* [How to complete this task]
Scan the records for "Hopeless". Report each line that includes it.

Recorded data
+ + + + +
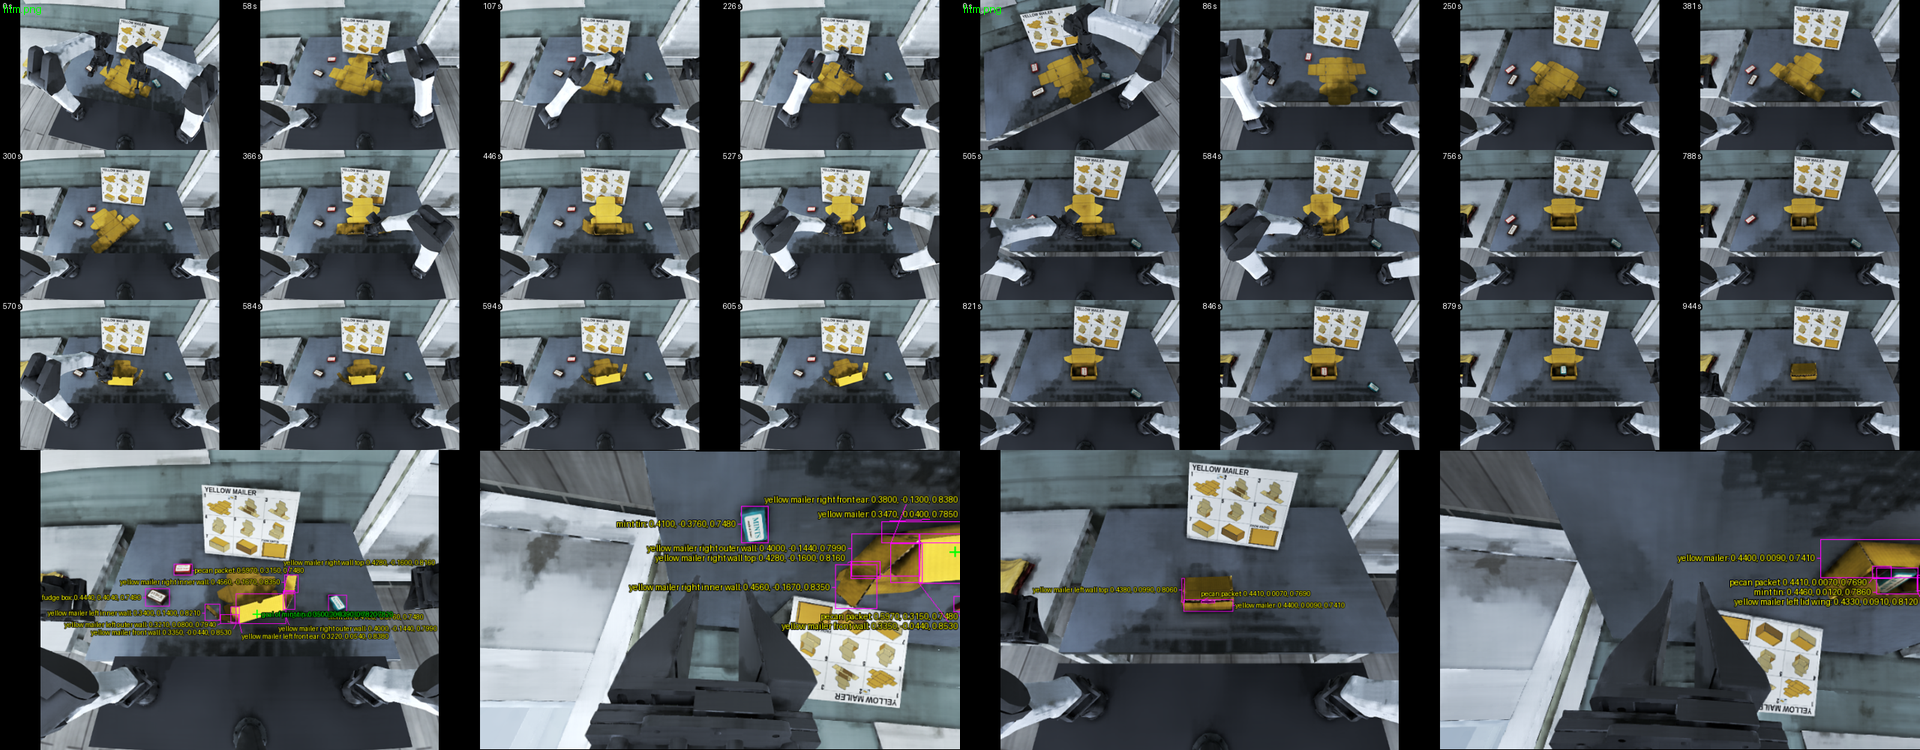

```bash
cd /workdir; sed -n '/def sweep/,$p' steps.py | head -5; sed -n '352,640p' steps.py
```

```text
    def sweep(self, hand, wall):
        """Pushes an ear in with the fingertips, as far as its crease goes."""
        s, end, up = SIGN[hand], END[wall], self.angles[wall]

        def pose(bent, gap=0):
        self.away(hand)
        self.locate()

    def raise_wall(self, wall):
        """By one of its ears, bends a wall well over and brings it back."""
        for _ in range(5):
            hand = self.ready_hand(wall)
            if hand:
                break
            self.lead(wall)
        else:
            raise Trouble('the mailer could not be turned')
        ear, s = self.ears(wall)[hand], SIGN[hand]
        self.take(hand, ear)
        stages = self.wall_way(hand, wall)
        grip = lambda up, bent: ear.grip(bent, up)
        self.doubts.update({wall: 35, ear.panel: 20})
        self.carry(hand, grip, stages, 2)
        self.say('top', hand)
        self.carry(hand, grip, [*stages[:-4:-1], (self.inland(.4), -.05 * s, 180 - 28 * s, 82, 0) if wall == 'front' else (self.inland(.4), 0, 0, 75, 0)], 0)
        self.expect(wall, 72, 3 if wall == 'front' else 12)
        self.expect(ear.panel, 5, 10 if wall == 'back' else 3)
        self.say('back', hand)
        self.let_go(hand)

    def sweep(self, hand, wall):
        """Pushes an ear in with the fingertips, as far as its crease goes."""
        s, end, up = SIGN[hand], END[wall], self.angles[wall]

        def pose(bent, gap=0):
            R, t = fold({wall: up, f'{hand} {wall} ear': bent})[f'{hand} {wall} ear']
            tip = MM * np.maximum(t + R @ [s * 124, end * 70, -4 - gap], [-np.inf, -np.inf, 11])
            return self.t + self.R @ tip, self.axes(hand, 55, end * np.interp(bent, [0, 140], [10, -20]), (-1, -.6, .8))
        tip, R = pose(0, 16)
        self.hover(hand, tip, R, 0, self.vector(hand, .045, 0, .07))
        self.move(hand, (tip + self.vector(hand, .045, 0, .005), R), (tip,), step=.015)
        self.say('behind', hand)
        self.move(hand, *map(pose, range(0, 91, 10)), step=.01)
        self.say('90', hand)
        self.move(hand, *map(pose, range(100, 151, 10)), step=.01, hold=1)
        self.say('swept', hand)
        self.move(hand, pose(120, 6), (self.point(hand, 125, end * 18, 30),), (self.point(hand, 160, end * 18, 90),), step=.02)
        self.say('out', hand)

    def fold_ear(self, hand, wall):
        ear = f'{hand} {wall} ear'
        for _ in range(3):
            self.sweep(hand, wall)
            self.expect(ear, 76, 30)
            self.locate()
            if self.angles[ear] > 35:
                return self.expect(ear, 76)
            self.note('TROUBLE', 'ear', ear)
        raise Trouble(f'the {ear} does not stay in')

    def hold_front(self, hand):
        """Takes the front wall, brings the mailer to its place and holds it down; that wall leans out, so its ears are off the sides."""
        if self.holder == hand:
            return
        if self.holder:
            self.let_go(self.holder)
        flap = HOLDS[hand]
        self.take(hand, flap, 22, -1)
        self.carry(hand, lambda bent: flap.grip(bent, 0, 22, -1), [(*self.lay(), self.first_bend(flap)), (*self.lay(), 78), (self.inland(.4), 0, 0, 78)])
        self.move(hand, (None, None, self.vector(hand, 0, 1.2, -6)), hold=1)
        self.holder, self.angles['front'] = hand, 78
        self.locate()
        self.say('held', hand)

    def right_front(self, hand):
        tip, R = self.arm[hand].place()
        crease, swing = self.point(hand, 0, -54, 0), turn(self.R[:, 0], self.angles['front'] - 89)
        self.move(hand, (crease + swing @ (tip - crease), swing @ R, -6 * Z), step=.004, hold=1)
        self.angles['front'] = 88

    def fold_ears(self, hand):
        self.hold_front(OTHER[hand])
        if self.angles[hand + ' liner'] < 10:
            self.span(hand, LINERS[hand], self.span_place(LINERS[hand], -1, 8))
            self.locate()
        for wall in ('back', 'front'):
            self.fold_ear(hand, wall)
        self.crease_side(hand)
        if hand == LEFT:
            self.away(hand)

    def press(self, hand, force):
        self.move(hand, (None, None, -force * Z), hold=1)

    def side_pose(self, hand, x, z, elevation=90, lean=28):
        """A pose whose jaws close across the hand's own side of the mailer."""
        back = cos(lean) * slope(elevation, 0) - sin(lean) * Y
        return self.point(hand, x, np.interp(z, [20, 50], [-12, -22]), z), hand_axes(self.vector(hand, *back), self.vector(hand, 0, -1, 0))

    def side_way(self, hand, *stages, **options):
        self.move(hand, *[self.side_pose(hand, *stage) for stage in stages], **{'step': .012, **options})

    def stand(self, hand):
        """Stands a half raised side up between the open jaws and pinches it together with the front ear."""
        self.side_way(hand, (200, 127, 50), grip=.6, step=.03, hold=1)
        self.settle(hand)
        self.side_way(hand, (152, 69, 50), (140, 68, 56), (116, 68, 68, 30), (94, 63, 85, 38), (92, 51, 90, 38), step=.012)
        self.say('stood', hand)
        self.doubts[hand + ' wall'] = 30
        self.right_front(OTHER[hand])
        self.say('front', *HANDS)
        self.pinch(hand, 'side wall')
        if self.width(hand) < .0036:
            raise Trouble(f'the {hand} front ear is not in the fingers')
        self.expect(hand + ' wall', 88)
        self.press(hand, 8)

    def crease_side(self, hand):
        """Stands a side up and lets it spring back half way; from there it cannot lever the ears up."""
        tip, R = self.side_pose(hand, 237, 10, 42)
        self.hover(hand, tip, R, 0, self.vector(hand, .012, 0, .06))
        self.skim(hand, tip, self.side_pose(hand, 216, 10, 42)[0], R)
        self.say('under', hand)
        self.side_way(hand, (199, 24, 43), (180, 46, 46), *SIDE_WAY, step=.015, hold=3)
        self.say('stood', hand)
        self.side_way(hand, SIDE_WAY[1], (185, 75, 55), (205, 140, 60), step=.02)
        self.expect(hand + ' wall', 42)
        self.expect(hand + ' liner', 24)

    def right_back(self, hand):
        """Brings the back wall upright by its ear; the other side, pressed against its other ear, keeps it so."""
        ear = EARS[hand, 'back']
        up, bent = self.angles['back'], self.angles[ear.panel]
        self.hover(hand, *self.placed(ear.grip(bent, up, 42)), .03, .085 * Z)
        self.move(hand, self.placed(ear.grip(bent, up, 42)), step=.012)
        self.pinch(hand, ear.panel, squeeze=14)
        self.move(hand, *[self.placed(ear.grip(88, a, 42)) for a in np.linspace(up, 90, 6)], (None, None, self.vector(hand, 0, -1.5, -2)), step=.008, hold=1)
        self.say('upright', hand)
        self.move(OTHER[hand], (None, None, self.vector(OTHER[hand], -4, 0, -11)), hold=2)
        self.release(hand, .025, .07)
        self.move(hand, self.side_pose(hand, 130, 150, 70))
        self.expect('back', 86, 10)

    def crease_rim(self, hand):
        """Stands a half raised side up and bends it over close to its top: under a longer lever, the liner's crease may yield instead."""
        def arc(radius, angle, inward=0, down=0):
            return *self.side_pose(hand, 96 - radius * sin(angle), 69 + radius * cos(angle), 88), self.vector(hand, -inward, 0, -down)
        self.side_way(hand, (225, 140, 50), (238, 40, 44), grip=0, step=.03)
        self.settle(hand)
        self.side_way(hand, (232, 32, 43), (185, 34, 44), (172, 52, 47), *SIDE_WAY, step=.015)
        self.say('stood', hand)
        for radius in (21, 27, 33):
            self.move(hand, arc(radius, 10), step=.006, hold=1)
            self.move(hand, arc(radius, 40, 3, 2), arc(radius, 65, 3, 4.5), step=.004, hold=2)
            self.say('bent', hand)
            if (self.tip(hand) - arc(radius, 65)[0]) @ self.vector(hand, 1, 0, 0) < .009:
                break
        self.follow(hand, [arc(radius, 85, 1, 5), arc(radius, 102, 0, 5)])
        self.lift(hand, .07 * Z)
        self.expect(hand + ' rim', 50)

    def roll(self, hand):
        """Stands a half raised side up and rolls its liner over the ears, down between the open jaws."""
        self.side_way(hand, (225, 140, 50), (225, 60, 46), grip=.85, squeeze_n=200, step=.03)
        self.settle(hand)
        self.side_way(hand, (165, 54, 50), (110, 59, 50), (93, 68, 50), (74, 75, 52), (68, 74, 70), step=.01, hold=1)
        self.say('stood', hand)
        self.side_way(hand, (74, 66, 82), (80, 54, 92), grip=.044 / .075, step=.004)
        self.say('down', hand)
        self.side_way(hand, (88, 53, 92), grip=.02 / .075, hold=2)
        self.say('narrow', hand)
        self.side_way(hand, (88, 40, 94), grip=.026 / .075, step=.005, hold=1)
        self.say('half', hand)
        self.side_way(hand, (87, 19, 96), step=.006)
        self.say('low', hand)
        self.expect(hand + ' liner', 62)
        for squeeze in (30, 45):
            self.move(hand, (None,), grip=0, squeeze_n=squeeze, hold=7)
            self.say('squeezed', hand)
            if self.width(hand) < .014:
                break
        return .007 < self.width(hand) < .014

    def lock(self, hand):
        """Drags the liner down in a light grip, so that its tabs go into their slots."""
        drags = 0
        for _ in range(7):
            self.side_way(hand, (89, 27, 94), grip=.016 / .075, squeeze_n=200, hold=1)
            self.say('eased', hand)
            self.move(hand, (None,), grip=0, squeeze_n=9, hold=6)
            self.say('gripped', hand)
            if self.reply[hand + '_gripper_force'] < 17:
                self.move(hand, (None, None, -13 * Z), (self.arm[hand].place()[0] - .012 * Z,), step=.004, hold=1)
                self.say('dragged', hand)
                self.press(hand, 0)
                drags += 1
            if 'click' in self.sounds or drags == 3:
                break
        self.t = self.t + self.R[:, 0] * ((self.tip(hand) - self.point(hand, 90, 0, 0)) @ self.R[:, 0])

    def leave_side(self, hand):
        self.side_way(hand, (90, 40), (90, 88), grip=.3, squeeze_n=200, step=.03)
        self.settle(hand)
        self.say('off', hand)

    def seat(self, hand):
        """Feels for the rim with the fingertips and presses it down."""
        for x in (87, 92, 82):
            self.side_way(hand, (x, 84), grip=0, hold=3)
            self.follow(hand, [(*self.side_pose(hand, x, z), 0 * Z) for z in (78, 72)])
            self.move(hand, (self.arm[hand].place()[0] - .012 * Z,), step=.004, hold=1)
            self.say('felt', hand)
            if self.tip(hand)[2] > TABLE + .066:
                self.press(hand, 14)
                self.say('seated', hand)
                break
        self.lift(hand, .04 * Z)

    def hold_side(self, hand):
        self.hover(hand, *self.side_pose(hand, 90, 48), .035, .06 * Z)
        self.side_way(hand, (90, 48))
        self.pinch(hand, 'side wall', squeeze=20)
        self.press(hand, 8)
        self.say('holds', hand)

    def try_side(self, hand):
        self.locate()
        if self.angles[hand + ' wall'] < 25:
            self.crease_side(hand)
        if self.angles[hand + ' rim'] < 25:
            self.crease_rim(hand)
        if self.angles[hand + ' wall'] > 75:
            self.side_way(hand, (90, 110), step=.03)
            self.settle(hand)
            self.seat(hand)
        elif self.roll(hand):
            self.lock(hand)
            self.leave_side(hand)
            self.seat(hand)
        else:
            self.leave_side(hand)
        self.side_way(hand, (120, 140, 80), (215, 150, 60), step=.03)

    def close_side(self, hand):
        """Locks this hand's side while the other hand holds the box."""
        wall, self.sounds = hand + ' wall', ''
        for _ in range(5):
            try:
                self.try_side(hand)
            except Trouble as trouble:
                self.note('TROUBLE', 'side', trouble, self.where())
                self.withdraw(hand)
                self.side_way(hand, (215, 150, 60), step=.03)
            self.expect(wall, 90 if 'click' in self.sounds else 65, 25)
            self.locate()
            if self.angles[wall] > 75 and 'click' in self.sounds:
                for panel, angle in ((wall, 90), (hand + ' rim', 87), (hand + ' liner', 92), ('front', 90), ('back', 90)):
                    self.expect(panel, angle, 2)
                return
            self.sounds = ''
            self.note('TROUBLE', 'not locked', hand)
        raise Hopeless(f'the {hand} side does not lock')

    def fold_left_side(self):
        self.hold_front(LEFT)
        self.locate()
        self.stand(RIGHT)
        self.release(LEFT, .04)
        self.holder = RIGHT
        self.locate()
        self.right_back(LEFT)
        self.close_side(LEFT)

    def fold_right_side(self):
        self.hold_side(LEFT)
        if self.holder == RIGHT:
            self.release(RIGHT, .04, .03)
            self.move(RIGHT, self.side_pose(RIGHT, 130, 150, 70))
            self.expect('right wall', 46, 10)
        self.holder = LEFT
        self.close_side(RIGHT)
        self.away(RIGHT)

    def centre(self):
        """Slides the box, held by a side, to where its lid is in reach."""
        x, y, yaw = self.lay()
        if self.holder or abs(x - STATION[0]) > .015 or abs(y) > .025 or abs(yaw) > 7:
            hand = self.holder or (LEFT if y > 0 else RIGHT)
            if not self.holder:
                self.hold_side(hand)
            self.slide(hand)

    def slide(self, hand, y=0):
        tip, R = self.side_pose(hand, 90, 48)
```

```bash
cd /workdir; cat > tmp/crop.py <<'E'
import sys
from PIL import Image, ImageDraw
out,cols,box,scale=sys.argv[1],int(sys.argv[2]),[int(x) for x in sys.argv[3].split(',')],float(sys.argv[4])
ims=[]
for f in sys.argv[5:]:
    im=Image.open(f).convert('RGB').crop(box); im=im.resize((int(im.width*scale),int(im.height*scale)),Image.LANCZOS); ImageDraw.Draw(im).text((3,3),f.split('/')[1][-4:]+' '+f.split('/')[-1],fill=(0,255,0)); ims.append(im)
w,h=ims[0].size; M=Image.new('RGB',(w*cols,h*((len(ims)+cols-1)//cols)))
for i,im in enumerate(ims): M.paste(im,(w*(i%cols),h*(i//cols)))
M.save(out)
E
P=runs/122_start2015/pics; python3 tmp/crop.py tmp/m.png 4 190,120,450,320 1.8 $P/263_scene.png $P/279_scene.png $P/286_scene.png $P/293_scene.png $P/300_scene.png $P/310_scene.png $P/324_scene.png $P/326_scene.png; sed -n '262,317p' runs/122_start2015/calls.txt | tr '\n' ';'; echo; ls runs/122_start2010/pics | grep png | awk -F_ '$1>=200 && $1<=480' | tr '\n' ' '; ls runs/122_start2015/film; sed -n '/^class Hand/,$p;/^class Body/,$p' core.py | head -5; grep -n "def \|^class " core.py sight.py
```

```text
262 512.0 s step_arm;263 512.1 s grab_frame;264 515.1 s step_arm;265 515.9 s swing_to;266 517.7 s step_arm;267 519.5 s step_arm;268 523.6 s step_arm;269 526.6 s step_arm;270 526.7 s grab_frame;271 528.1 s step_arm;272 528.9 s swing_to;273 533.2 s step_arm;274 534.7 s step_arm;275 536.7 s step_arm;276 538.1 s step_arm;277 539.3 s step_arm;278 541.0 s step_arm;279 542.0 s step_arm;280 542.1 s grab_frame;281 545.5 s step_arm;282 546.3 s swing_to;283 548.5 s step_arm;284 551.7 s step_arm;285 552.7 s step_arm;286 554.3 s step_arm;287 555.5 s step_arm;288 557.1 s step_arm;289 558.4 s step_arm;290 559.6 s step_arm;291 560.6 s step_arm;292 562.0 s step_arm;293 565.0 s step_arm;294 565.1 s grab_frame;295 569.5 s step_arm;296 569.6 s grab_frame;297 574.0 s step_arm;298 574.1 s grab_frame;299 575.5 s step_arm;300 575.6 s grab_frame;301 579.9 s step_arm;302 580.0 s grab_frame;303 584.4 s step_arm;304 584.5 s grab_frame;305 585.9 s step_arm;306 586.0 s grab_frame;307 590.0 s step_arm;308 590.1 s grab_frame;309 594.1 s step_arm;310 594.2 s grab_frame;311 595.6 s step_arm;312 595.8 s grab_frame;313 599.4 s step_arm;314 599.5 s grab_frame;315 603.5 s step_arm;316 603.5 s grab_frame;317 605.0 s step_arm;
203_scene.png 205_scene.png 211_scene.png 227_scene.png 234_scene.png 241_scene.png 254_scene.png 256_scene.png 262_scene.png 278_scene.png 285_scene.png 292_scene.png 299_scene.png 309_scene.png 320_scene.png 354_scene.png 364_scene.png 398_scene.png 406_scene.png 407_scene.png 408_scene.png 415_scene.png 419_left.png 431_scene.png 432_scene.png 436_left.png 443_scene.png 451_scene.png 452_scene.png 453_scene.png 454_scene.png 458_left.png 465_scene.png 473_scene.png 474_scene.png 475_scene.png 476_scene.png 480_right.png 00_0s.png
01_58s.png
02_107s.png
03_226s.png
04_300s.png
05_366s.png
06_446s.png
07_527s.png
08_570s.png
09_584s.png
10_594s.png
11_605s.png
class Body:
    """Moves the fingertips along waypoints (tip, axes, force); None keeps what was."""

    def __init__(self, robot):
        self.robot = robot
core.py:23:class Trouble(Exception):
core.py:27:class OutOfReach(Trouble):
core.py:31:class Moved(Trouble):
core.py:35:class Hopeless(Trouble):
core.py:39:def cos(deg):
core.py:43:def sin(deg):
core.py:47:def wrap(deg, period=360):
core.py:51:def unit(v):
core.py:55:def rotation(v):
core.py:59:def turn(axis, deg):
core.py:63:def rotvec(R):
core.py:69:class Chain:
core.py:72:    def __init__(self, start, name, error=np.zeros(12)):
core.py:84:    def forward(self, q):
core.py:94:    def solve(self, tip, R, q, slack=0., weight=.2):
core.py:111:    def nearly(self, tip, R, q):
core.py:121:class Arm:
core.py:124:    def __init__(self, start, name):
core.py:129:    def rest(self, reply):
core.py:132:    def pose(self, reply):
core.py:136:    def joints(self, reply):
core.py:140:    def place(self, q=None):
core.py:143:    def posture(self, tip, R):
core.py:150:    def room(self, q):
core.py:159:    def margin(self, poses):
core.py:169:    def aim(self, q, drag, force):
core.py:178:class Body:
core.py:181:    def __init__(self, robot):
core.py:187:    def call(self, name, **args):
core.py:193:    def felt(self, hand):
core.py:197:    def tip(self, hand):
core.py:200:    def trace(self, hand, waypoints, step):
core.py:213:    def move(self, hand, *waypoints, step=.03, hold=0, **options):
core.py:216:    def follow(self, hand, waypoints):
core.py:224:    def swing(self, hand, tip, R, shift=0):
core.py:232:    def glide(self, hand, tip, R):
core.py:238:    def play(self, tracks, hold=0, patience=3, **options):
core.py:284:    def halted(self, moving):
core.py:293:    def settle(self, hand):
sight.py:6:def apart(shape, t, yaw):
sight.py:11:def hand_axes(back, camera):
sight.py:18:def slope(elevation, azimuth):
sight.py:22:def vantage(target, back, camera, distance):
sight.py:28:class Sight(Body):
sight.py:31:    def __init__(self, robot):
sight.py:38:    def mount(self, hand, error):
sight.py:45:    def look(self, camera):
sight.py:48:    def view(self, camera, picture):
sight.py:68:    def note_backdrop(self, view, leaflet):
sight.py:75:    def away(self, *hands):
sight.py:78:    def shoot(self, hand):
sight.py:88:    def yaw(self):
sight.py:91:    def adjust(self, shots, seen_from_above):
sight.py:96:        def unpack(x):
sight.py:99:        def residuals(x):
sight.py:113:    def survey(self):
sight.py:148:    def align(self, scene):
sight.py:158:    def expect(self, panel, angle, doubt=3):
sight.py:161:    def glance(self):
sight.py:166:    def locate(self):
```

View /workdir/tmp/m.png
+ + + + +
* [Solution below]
        raise Hopeless(f'the {hand} side does not lock')
core.py:35:class Hopeless(Trouble):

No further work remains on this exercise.